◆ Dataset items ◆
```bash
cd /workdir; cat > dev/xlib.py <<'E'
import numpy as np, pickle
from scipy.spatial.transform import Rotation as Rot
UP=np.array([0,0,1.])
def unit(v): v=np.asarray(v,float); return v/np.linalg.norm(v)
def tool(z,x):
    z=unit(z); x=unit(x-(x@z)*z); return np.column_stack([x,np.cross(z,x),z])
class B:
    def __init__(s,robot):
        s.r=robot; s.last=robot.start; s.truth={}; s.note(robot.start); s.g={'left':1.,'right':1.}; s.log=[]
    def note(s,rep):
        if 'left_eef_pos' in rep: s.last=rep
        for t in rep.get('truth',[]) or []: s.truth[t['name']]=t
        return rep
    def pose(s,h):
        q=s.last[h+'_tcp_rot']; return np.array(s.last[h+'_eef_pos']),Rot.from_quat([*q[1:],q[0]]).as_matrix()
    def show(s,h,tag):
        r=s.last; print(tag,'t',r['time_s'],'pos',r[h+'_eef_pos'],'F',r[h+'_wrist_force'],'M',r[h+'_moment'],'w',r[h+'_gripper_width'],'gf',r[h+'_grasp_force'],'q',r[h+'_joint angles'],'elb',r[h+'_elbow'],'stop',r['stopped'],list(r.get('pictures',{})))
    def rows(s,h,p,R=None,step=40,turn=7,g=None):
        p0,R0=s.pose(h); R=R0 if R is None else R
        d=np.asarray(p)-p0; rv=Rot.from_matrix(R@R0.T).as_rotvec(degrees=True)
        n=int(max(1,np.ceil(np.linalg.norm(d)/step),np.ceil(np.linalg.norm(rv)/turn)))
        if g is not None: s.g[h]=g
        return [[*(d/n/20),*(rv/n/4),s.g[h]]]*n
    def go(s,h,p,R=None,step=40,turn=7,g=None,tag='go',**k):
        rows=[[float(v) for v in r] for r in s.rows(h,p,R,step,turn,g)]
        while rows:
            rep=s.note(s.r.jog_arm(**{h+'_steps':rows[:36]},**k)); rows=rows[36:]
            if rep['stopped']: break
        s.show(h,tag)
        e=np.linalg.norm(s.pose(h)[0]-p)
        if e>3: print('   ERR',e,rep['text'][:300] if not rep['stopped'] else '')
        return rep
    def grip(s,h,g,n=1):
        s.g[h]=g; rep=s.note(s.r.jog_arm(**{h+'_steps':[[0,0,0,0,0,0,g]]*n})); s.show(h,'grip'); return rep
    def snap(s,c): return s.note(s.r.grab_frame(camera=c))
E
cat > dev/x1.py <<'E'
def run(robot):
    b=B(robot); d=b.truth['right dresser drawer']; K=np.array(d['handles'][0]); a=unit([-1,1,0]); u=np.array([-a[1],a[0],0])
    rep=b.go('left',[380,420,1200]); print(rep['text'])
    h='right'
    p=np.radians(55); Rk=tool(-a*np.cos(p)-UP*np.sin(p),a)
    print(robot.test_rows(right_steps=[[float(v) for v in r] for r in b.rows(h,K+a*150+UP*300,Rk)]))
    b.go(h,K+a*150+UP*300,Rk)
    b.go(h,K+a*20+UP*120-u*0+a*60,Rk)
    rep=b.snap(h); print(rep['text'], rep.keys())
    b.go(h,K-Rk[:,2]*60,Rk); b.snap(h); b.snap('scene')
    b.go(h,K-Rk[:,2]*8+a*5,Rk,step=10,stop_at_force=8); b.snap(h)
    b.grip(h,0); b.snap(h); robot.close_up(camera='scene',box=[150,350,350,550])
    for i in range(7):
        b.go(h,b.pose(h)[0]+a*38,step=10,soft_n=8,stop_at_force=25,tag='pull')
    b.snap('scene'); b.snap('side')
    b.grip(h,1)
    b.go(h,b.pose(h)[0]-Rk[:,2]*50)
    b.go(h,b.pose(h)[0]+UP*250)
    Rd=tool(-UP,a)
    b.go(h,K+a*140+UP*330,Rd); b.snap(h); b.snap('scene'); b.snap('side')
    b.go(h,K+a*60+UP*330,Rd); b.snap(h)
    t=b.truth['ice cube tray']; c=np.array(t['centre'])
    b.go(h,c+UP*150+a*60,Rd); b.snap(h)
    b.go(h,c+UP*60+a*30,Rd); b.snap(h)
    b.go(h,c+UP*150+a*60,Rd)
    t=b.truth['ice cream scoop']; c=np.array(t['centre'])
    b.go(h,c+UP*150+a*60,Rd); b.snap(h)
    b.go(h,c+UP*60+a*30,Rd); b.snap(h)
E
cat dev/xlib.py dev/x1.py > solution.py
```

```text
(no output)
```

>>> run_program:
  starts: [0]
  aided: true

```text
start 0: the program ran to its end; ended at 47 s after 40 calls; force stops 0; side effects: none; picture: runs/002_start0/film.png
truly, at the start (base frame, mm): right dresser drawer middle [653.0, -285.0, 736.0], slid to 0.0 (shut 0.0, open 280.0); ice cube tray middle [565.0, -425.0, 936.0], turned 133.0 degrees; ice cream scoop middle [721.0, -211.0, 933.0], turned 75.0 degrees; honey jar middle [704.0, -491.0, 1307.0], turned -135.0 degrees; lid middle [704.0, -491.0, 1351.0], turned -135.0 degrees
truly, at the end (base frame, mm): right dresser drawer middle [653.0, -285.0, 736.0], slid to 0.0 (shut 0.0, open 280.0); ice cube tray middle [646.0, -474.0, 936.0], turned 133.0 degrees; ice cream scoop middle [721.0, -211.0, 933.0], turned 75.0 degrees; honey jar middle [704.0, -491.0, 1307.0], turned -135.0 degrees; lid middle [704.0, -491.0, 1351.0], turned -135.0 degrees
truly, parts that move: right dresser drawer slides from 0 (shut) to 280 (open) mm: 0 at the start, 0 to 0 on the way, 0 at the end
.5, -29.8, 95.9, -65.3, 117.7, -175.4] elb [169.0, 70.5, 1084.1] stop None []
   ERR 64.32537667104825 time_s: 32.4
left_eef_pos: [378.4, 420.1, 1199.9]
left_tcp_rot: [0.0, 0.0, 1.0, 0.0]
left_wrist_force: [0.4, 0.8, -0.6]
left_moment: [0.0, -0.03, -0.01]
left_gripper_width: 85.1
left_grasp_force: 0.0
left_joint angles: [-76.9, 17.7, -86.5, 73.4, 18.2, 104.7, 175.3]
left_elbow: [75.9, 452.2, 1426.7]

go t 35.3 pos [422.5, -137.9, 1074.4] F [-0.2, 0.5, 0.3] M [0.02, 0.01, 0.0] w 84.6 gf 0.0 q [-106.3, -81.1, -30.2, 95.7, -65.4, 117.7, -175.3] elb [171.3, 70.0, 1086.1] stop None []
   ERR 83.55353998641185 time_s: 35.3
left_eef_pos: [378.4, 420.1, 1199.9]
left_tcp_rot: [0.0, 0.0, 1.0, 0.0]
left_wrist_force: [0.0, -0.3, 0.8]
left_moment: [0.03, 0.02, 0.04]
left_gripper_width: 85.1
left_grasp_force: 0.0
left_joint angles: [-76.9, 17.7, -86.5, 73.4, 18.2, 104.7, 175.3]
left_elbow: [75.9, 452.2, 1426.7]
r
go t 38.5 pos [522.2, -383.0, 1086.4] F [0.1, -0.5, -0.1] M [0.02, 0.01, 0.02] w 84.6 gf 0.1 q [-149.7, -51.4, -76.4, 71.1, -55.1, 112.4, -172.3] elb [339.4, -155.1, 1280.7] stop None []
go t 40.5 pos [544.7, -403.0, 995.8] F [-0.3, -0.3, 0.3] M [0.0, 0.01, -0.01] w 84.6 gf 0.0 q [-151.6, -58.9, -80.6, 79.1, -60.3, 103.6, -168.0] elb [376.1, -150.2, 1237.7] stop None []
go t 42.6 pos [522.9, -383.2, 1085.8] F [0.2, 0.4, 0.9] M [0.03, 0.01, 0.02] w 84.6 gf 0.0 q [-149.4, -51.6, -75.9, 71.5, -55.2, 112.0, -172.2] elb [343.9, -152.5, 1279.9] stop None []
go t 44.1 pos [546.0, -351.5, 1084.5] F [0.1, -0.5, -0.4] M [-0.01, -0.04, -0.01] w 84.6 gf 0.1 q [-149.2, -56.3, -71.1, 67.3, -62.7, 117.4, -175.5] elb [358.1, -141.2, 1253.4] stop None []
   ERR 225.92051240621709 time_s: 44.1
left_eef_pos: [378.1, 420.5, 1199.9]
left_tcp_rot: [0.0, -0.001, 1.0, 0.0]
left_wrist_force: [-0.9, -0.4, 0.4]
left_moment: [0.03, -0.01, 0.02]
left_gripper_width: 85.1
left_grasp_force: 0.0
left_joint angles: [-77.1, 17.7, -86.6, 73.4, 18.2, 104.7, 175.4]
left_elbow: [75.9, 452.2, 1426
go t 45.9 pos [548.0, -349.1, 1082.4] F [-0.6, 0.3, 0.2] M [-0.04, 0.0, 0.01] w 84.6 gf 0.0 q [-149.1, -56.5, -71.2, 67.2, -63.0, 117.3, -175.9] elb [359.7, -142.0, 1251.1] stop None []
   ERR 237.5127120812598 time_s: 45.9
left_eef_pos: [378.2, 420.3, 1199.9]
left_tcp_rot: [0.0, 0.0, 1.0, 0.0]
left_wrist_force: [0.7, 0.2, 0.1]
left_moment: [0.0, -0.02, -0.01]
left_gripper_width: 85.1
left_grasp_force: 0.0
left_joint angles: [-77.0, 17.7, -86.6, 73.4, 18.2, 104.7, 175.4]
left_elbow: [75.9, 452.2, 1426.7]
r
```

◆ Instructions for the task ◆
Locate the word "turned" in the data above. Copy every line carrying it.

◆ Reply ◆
truly, at the start (base frame, mm): right dresser drawer middle [653.0, -285.0, 736.0], slid to 0.0 (shut 0.0, open 280.0); ice cube tray middle [565.0, -425.0, 936.0], turned 133.0 degrees; ice cream scoop middle [721.0, -211.0, 933.0], turned 75.0 degrees; honey jar middle [704.0, -491.0, 1307.0], turned -135.0 degrees; lid middle [704.0, -491.0, 1351.0], turned -135.0 degrees
truly, at the end (base frame, mm): right dresser drawer middle [653.0, -285.0, 736.0], slid to 0.0 (shut 0.0, open 280.0); ice cube tray middle [646.0, -474.0, 936.0], turned 133.0 degrees; ice cream scoop middle [721.0, -211.0, 933.0], turned 75.0 degrees; honey jar middle [704.0, -491.0, 1307.0], turned -135.0 degrees; lid middle [704.0, -491.0, 1351.0], turned -135.0 degrees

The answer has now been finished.